By understanding the climate of the past, we can better prepare for the future

Atmospheric particles influence cloud formation, atmospheric cooling, and the Earth’s radiation balance. Exploring new particle formation in environments with minimal human influence can help us better understand the future climate, says Federico Bianchi, professor of cryosphere-atmosphere interactions.

What are your research topics?

My research focuses on atmospheric science and atmospheric chemistry, especially on how atmospheric particles form. I also study air pollution and permafrost emissions, and conduct field studies at high-altitude locations worldwide to explore new particle formation in natural environments. 

Where and how does the topic of your research have an impact?

My research impacts our understanding of climate change by examining how aerosol particles form and grow in the atmosphere. This is because atmospheric particles influence cloud formation, atmospheric cooling, and the Earth’s radiation balance. 

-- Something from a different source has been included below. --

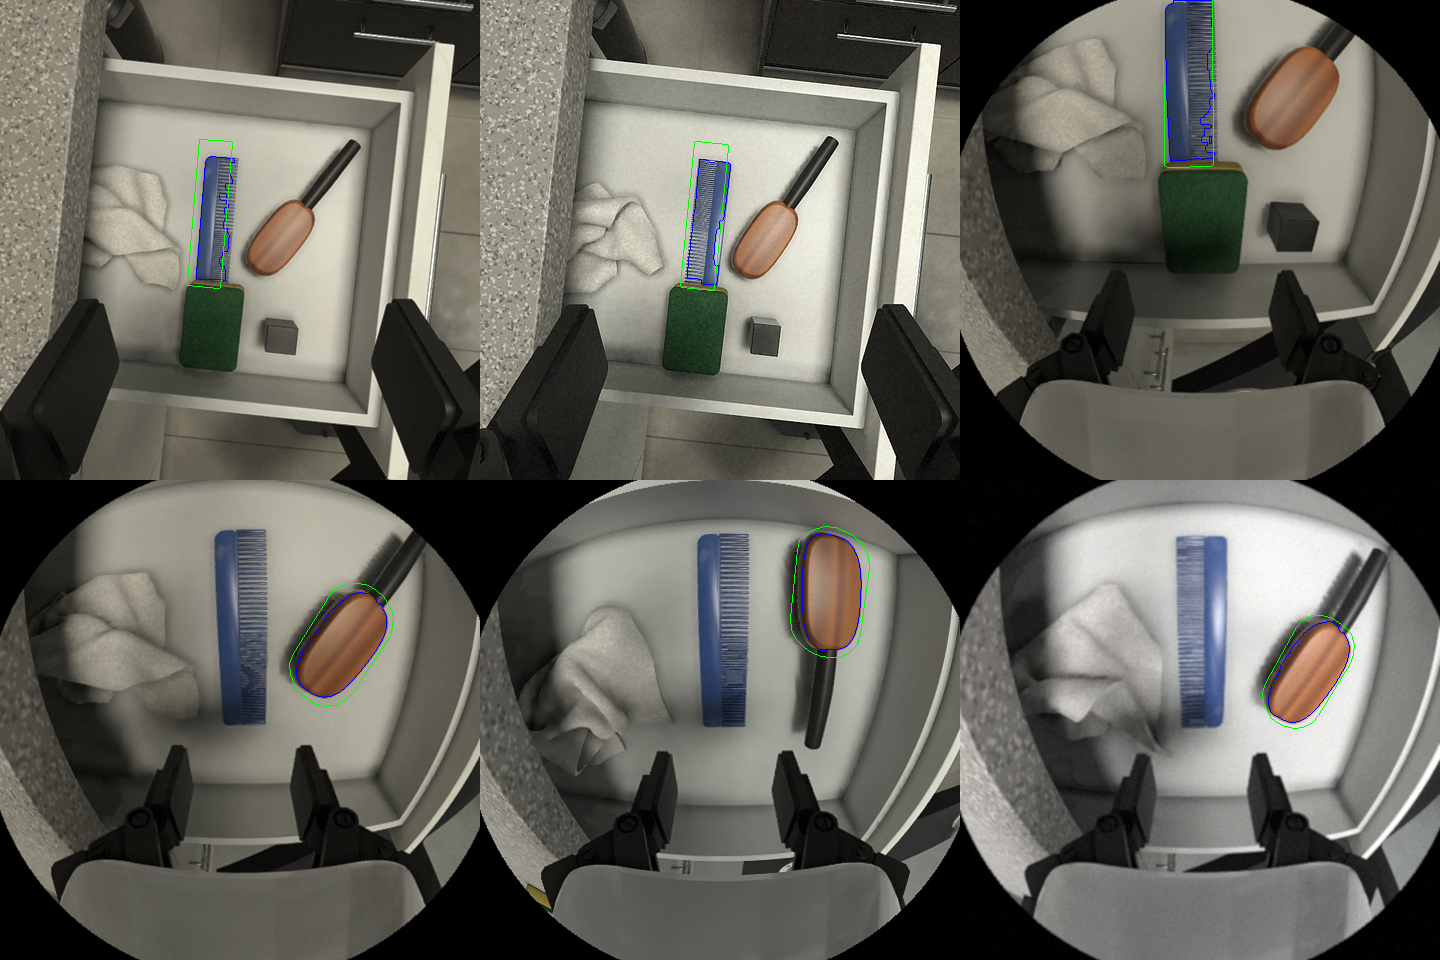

The studies that I have done at high-altitude locations like the Swiss Alps, Himalayas, and Andes provide insights into aerosol behaviours in regions less influenced by human activity. This helps us understand pre-industrial atmospheric conditions, which is important, as climate change is measured by comparing present-day atmospheric conditions with pre-industrial ones.

What is particularly inspiring in your field right now?

In atmospheric science, the most exciting thing is climate feedback, which is how the atmosphere is changing due to climate change. This doesn’t just mean greenhouse gas emissions such as methane and CO2 but also the compounds that can be emitted by processes triggered by climate change like permafrost emissions, forest emissions during heat wave, and algae bloom.